For as deeds of violence arise, if that emotion of the soul be corrupted, whence vehement action springs, stirring itself insolently and unrulily; and lusts, when that affection of the soul is ungoverned, whereby carnal pleasures are drunk in, so do errors and false opinions defile the conversation, if the reasonable soul itself be corrupted; as it was then in me, who knew not that it must be enlightened by another light, that it may be partaker of truth, seeing itself is not that nature of truth. For Thou shalt light my candle, O Lord my God, Thou shalt enlighten my darkness: and of Thy fulness have we all received, for Thou art the true light that lighteth every man that cometh into the world; for in Thee there is no variableness, neither shadow of change.
But I pressed towards Thee, and was thrust from Thee, that I might taste of death: for thou resistest the proud. But what prouder, than for me with a strange madness to maintain myself to be that by nature which Thou art? For whereas I was subject to change (so much being manifest to me, my very desire to become wise, being the wish, of worse to become better), yet chose I rather to imagine Thee subject to change, and myself not to be that which Thou art.
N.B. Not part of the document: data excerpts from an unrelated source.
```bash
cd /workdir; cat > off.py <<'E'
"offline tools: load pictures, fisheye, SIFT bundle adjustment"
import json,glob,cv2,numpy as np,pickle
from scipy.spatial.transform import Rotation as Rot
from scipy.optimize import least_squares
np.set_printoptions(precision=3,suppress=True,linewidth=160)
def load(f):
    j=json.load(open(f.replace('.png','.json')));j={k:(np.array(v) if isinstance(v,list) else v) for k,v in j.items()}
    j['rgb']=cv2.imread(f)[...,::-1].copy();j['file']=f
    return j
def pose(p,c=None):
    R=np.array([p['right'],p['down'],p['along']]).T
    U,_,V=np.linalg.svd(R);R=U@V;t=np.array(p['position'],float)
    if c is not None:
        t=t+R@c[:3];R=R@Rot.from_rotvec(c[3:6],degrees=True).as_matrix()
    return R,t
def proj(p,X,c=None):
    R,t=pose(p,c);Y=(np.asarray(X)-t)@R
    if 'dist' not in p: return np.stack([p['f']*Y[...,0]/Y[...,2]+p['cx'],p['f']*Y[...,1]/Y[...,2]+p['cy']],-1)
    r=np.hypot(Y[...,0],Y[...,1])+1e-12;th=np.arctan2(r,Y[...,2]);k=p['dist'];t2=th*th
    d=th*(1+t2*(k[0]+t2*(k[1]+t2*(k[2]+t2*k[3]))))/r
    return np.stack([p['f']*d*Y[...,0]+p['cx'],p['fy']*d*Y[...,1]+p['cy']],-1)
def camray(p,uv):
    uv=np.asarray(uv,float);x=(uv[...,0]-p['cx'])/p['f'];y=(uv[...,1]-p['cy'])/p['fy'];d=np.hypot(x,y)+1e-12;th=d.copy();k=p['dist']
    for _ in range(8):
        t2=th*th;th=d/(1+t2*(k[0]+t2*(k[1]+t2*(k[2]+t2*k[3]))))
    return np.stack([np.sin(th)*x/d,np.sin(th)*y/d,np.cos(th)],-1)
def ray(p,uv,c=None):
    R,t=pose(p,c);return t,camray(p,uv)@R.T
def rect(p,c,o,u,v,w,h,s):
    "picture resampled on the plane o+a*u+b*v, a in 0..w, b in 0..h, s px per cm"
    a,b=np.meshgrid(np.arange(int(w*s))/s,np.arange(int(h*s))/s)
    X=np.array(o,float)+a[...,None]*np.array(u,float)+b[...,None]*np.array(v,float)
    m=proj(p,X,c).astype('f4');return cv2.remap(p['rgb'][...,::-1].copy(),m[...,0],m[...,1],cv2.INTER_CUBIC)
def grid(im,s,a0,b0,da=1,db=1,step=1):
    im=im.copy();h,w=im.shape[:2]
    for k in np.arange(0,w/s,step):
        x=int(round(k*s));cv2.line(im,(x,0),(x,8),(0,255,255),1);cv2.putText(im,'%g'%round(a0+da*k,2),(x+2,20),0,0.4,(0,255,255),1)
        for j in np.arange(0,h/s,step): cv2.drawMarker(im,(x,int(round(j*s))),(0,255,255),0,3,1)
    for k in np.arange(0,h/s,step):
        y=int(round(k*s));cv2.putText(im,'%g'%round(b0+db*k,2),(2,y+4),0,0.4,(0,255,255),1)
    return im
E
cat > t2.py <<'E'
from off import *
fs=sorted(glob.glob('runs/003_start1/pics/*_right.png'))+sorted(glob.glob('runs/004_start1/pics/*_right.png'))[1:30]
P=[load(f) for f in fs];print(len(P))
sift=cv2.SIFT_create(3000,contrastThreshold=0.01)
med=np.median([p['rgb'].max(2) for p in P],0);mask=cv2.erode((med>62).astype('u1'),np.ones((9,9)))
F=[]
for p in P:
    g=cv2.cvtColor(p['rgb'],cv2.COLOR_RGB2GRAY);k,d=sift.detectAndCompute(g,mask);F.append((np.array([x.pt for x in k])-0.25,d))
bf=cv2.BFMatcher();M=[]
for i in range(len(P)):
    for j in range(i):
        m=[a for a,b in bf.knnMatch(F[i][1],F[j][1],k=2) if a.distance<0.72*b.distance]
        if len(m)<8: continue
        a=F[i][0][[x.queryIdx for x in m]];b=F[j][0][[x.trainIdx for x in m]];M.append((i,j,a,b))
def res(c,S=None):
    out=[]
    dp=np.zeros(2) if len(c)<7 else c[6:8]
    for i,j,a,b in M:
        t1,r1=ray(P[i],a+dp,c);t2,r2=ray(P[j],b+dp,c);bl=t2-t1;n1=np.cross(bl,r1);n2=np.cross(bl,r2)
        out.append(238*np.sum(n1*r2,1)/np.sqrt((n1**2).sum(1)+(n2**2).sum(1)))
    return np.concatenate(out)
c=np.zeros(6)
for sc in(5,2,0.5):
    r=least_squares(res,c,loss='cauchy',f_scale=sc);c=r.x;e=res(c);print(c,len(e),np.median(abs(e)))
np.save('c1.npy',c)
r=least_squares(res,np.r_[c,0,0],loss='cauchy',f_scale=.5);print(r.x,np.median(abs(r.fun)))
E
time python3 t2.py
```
Therefore I was repelled by Thee, and Thou resistedst my vain stiffneckedness, and I imagined corporeal forms, and, myself flesh, I accused flesh; and, a wind that passeth away, I returned not to Thee, but I passed on and on to things which have no being, neither in Thee, nor in me, nor in the body. Neither were they created for me by Thy truth, but by my vanity devised out of things corporeal. And I was wont to ask Thy faithful little ones, my fellow-citizens (from whom, unknown to myself, I stood exiled), I was wont, prating and foolishly, to ask them, “Why then doth the soul err which God created?” But I would not be asked, “Why then doth God err?” And I maintained that Thy unchangeable substance did err upon constraint, rather than confess that my changeable substance had gone astray voluntarily, and now, in punishment, lay in error.
I was then some six or seven and twenty years old when I wrote those volumes; revolving within me corporeal fictions, buzzing in the ears of my heart, which I turned, O sweet truth, to thy inward melody, meditating on the “fair and fit,” and longing to stand and hearken to Thee, and to rejoice greatly at the Bridegroom's voice, but could not; for by the voices of mine own errors, I was hurried abroad, and through the weight of my own pride, I was sinking into the lowest pit. For Thou didst not make me to hear joy and gladness, nor did the bones exult which were not yet humbled.